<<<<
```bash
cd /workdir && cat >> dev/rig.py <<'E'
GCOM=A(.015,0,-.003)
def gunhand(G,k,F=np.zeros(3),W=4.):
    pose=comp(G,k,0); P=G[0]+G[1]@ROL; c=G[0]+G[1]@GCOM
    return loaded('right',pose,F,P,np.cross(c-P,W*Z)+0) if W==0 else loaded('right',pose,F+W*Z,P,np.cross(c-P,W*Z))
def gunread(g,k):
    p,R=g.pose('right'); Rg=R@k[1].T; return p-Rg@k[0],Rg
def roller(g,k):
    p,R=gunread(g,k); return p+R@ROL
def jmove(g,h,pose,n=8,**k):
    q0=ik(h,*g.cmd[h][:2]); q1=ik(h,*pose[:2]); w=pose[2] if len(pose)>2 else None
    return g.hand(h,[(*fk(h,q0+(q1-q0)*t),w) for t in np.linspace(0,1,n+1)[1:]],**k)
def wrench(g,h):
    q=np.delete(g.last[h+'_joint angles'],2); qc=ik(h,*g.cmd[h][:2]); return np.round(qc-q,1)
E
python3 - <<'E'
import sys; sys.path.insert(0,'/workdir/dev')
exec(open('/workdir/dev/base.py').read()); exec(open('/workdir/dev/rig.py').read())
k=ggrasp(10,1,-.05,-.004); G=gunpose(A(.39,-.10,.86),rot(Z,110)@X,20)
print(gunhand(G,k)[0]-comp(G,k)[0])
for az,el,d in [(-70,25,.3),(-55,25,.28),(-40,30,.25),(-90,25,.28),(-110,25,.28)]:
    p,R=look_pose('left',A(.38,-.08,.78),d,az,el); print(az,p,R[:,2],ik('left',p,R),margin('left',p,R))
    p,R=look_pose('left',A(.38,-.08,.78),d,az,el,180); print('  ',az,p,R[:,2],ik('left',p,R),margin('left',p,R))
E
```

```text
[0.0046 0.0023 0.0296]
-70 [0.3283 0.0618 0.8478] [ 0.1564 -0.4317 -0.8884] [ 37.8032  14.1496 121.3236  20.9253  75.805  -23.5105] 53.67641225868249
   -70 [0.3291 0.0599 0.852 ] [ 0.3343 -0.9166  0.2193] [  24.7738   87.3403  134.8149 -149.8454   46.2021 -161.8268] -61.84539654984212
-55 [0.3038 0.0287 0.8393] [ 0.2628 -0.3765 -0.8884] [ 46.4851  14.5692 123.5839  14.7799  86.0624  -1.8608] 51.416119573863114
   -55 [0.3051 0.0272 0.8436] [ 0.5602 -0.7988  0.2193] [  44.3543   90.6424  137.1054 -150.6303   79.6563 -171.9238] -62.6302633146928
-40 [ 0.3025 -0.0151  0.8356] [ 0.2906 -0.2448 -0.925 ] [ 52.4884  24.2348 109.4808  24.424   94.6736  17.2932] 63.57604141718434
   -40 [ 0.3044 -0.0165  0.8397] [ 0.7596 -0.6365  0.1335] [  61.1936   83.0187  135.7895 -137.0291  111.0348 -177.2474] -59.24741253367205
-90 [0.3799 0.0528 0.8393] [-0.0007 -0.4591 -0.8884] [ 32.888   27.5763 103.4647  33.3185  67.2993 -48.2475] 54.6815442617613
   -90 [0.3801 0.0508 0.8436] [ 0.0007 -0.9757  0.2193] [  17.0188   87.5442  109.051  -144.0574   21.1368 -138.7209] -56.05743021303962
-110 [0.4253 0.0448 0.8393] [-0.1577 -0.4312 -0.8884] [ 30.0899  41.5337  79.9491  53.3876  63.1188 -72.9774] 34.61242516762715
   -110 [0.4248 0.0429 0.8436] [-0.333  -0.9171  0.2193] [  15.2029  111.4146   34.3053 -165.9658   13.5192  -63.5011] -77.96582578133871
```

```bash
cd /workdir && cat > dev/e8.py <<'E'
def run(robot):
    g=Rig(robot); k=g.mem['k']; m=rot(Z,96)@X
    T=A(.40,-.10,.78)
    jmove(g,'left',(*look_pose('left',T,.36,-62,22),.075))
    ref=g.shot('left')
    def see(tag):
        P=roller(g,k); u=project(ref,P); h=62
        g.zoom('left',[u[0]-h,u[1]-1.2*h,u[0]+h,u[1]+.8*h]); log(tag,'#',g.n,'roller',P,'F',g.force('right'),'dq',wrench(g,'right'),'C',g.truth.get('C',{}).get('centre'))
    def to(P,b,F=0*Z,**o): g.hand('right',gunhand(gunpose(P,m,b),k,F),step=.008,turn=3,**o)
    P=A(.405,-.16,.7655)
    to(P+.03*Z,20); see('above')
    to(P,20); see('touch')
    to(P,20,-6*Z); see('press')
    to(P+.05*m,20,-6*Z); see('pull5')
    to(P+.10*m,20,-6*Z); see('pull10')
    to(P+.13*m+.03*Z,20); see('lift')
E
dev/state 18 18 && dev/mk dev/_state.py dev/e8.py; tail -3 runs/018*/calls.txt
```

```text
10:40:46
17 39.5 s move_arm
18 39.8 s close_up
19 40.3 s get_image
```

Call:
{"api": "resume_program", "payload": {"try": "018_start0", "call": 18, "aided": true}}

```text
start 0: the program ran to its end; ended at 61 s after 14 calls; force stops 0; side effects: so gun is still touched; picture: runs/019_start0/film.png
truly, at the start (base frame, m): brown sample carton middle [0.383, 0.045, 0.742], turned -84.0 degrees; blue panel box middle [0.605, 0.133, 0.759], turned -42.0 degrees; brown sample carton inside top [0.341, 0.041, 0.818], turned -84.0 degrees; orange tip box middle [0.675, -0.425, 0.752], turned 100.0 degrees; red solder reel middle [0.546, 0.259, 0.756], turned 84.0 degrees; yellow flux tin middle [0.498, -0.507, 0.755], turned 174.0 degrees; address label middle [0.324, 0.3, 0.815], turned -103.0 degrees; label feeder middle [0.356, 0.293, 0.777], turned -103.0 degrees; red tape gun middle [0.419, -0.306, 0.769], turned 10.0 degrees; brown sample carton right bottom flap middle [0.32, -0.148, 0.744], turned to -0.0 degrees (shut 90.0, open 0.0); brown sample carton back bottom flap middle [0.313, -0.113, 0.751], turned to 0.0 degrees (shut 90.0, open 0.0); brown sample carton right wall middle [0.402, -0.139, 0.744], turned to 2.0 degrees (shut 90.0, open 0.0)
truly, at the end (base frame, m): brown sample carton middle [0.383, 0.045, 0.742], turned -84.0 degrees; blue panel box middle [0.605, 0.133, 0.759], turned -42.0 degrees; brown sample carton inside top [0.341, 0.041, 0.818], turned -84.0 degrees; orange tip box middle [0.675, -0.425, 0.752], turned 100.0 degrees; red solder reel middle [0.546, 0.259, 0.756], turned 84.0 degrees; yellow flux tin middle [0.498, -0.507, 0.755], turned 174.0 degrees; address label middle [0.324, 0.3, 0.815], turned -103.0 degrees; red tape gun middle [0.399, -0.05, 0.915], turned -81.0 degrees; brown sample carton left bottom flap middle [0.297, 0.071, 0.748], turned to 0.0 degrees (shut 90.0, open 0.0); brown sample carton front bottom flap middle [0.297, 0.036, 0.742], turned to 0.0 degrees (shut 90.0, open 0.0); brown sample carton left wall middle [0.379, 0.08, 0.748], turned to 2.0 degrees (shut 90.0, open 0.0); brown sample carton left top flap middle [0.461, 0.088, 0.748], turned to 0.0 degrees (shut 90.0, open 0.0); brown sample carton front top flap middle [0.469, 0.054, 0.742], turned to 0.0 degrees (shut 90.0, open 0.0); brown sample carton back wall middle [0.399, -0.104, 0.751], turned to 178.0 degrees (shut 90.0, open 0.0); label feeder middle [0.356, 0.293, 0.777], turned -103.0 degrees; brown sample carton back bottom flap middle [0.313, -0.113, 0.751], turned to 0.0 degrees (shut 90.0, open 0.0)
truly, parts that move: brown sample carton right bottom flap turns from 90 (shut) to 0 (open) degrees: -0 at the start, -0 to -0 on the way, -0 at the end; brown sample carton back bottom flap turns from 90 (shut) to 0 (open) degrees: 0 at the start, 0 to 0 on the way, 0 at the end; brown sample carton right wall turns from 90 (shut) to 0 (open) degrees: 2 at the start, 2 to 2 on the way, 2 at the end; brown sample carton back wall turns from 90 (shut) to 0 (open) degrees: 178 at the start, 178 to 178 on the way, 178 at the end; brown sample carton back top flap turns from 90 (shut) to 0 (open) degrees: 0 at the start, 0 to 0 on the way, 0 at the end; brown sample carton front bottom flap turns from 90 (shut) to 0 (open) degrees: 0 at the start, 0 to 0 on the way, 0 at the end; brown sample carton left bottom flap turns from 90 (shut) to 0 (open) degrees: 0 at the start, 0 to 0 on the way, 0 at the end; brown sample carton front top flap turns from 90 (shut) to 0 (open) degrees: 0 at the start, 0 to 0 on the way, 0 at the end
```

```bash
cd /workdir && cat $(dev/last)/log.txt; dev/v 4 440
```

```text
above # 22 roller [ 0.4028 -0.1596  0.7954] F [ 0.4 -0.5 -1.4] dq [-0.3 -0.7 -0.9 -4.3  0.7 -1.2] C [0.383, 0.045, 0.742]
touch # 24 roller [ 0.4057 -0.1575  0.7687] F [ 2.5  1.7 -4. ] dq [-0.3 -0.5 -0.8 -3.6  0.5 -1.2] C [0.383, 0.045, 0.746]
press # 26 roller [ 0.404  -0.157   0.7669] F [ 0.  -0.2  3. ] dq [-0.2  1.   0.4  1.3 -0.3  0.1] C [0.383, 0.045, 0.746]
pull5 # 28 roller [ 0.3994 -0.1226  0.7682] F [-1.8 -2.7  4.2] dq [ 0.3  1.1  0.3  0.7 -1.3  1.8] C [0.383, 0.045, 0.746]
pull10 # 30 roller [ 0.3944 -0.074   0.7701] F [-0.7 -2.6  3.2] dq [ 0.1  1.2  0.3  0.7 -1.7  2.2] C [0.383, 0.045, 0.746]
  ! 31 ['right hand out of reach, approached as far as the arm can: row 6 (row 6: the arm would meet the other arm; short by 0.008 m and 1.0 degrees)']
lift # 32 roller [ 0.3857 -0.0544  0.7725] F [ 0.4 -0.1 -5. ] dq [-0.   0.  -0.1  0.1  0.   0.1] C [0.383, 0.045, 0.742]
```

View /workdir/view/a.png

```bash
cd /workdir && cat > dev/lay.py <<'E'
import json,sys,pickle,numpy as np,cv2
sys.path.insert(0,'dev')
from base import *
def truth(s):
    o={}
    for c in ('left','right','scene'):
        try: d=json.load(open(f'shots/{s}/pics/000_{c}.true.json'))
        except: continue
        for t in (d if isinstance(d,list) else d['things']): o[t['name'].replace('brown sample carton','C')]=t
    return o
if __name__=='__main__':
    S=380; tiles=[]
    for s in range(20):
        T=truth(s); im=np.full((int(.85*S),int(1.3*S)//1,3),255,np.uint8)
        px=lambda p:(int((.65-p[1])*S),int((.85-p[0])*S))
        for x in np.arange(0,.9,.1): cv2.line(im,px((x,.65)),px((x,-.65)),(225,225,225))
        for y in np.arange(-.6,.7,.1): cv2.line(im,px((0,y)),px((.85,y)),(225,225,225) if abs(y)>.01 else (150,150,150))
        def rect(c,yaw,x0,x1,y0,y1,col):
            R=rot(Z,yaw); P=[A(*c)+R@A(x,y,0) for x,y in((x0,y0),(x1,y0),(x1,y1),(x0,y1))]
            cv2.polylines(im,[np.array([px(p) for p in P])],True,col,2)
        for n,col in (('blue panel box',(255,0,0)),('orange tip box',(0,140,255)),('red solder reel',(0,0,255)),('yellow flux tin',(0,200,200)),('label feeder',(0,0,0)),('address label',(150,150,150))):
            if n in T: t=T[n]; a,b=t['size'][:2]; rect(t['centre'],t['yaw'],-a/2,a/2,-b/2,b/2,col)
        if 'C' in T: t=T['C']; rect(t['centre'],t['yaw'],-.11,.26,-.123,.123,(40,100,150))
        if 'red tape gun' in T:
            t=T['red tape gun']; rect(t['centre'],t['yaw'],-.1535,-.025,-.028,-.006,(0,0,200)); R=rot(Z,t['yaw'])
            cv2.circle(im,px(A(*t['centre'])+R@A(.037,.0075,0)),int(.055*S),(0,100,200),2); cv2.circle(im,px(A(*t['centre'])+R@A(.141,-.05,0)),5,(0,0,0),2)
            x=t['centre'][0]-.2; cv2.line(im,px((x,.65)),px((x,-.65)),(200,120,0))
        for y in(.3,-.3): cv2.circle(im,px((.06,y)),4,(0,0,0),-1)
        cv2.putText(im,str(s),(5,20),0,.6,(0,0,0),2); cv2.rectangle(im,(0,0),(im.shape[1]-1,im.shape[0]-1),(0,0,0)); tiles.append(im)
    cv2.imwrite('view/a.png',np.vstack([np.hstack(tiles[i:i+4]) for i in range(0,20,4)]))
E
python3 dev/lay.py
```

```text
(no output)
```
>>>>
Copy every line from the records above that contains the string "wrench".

def wrench(g,h):
        g.zoom('left',[u[0]-h,u[1]-1.2*h,u[0]+h,u[1]+.8*h]); log(tag,'#',g.n,'roller',P,'F',g.force('right'),'dq',wrench(g,'right'),'C',g.truth.get('C',{}).get('centre'))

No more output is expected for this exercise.